Bupati Sidoarjo, Subandi, mengaku kecewa setelah mengetahui pesanan perlengkapan sekolah yang diproduksi perajin topi di Desa Punggul, Kecamatan Gedangan, justru lebih banyak berasal dari luar daerah.

 

Sidoarjo, JatimUPdate.id -  Bupati Sidoarjo, Subandi, mengaku kecewa setelah mengetahui pesanan perlengkapan sekolah yang diproduksi perajin topi di Desa Punggul, Kecamatan Gedangan, justru lebih banyak berasal dari luar daerah.

Padahal, Kabupaten Sidoarjo memiliki lebih dari seribu satuan pendidikan yang berpotensi menjadi pasar lokal.

Kekecewaan tersebut disampaikan saat melakukan inspeksi mendadak (sidak) di lokasi perajin topi Master Konveksi, Jumat (24/4/2026).

“Sidoarjo ini punya banyak sekolah, mestinya warga Sidoarjo beli di Sidoarjo. Kok malah pesanan datangnya dari luar, seperti SMA Negeri Balikpapan,” ujar Subandi usai meninjau lokasi produksi.

Menurutnya, Pemerintah Kabupaten Sidoarjo terus berupaya mendorong pertumbuhan Usaha Mikro, Kecil, dan Menengah (UMKM). Namun, upaya tersebut membutuhkan dukungan nyata dari masyarakat, termasuk dengan membeli produk lokal.

Ia menegaskan, belanja produk UMKM daerah sendiri akan berdampak langsung pada perputaran ekonomi lokal. Jika masyarakat dan institusi pendidikan memprioritaskan produk lokal, maka roda perekonomian Sidoarjo akan semakin kuat.

“Kalau kita belanja di daerah sendiri, ekonomi masyarakat ikut bergerak. Ini yang harus kita dorong bersama,” tegasnya.

Subandi juga berencana memanggil Dinas Pendidikan dan Kebudayaan Sidoarjo untuk membahas langkah konkret dalam mendukung UMKM lokal, khususnya perajin perlengkapan sekolah. Ia berharap kepala sekolah turut dilibatkan dalam upaya tersebut.

“Kita akan rapatkan dengan Dinas Pendidikan, kita undang kepala sekolah. UMKM harus kita tingkatkan,” katanya.

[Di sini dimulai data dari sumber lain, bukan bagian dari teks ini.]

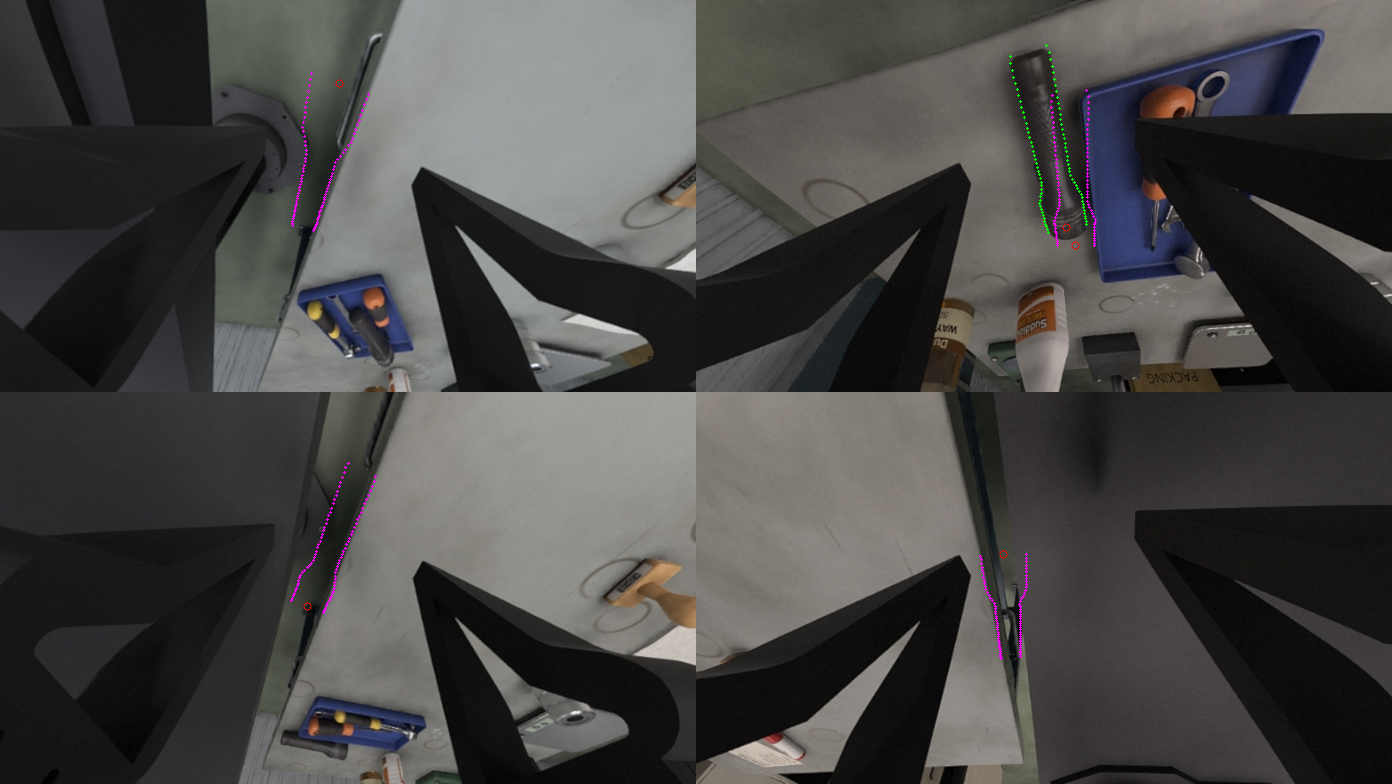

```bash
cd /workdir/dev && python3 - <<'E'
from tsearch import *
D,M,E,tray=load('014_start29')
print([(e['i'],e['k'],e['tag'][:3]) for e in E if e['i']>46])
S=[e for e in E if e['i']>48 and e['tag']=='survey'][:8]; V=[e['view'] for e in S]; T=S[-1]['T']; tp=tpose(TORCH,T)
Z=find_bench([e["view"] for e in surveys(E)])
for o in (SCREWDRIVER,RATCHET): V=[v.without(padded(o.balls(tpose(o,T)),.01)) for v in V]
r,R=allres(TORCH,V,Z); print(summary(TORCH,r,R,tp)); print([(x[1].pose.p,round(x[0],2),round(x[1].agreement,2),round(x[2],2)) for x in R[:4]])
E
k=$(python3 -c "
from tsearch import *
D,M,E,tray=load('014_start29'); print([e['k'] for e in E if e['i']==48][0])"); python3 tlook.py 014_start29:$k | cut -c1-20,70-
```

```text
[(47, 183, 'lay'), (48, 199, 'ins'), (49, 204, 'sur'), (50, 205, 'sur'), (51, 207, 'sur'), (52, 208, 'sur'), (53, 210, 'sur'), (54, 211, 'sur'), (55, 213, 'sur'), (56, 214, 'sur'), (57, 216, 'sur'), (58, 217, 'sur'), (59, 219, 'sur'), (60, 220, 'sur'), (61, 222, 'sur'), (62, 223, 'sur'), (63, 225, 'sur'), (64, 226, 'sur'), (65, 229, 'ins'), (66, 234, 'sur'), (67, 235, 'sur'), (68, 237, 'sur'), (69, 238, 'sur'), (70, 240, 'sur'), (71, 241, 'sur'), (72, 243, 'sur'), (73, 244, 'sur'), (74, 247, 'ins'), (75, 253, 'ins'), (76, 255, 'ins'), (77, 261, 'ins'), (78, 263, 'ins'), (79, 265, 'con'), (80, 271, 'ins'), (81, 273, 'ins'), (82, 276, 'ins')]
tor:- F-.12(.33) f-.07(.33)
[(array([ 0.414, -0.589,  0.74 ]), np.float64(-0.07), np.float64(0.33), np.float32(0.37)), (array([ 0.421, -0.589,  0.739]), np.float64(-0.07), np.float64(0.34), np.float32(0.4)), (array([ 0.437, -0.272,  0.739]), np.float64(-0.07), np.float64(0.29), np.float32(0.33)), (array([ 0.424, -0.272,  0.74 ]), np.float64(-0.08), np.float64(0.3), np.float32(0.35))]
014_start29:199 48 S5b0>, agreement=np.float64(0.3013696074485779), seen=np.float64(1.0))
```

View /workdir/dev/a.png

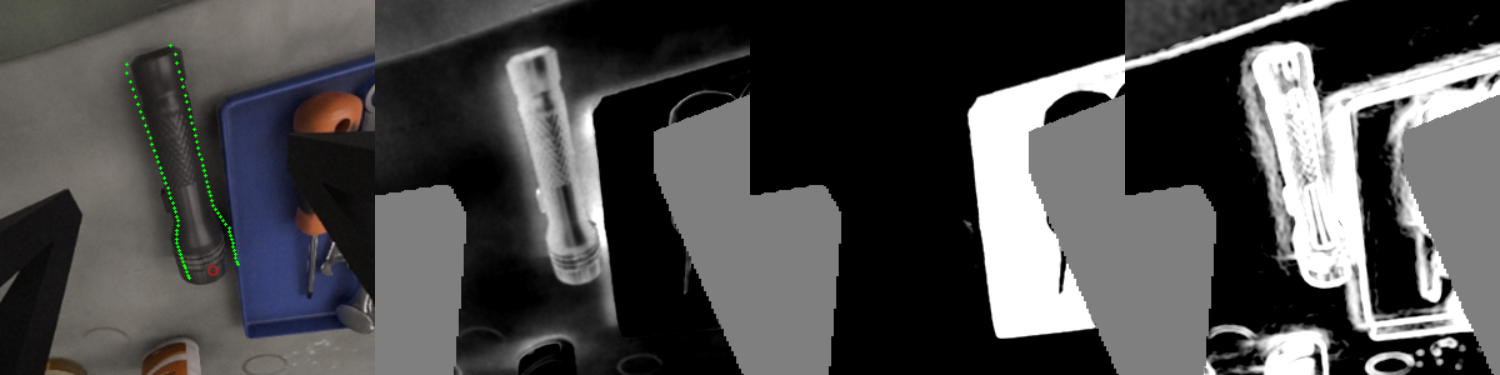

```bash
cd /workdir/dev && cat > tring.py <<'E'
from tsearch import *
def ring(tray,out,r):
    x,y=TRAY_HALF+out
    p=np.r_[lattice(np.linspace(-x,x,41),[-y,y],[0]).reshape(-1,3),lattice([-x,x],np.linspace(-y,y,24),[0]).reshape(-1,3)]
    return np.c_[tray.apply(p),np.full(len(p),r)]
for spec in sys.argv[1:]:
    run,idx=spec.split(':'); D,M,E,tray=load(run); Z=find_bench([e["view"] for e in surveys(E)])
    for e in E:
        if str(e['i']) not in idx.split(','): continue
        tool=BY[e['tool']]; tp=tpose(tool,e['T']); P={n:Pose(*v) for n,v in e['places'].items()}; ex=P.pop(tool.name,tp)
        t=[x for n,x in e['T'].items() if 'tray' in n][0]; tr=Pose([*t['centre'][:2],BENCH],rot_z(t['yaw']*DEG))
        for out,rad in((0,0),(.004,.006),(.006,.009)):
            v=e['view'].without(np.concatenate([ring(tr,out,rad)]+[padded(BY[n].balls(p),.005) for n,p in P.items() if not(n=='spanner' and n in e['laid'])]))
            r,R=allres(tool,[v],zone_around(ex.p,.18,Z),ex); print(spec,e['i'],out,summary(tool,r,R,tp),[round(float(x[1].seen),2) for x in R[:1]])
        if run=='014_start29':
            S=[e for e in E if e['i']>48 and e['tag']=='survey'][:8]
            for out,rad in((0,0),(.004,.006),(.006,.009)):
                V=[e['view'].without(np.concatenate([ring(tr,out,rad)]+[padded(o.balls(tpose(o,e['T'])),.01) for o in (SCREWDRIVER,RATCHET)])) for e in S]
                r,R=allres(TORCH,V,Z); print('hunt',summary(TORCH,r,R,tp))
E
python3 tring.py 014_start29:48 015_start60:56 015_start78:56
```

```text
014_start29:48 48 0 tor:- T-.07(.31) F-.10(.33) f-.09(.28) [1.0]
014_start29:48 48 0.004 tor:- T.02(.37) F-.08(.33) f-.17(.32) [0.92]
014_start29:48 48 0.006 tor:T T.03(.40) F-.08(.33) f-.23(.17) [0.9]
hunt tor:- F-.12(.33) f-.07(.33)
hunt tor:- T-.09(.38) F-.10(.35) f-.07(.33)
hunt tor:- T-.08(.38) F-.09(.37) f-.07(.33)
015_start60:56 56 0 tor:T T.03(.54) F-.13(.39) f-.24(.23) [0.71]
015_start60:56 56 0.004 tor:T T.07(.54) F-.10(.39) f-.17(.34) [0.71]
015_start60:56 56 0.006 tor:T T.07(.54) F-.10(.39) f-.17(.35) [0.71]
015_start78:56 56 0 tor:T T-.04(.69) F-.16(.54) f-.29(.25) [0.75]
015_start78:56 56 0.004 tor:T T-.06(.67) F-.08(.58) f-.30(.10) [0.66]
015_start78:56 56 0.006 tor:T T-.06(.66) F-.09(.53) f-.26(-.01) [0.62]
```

Selain itu, Pemkab Sidoarjo juga akan memberikan pendampingan kepada pelaku UMKM dalam pengurusan izin usaha. Menurut Subandi, legalitas usaha sangat penting untuk mempermudah akses terhadap permodalan dan bantuan pemerintah.

“Izin UMKM akan kita bantu dan kawal agar para pelaku usaha segera memiliki legalitas yang jelas,” tambahnya.

Sementara itu, Fuad, perajin topi dari Master Konveksi Desa Punggul, mengakui bahwa pesanan dari wilayah Sidoarjo sendiri masih sangat minim. Ia mengatakan sebagian besar pesanan justru datang dari luar daerah.

Fuad mengaku telah mencoba memasarkan produknya ke sejumlah sekolah di Sidoarjo, namun hasilnya belum maksimal.

“Pernah mencoba menawarkan, ada yang menerima sampel, tapi tidak ada kelanjutannya. Hanya bilang nanti dihubungi,” ungkapnya.

Ia berharap adanya dukungan dari pemerintah daerah, khususnya dalam hal promosi dan akses pasar ke sekolah-sekolah di Sidoarjo.

“Harapan kami ada bantuan promosi dari pemerintah agar produk kami lebih dikenal dan digunakan di daerah sendiri,” tandasnya.(ih)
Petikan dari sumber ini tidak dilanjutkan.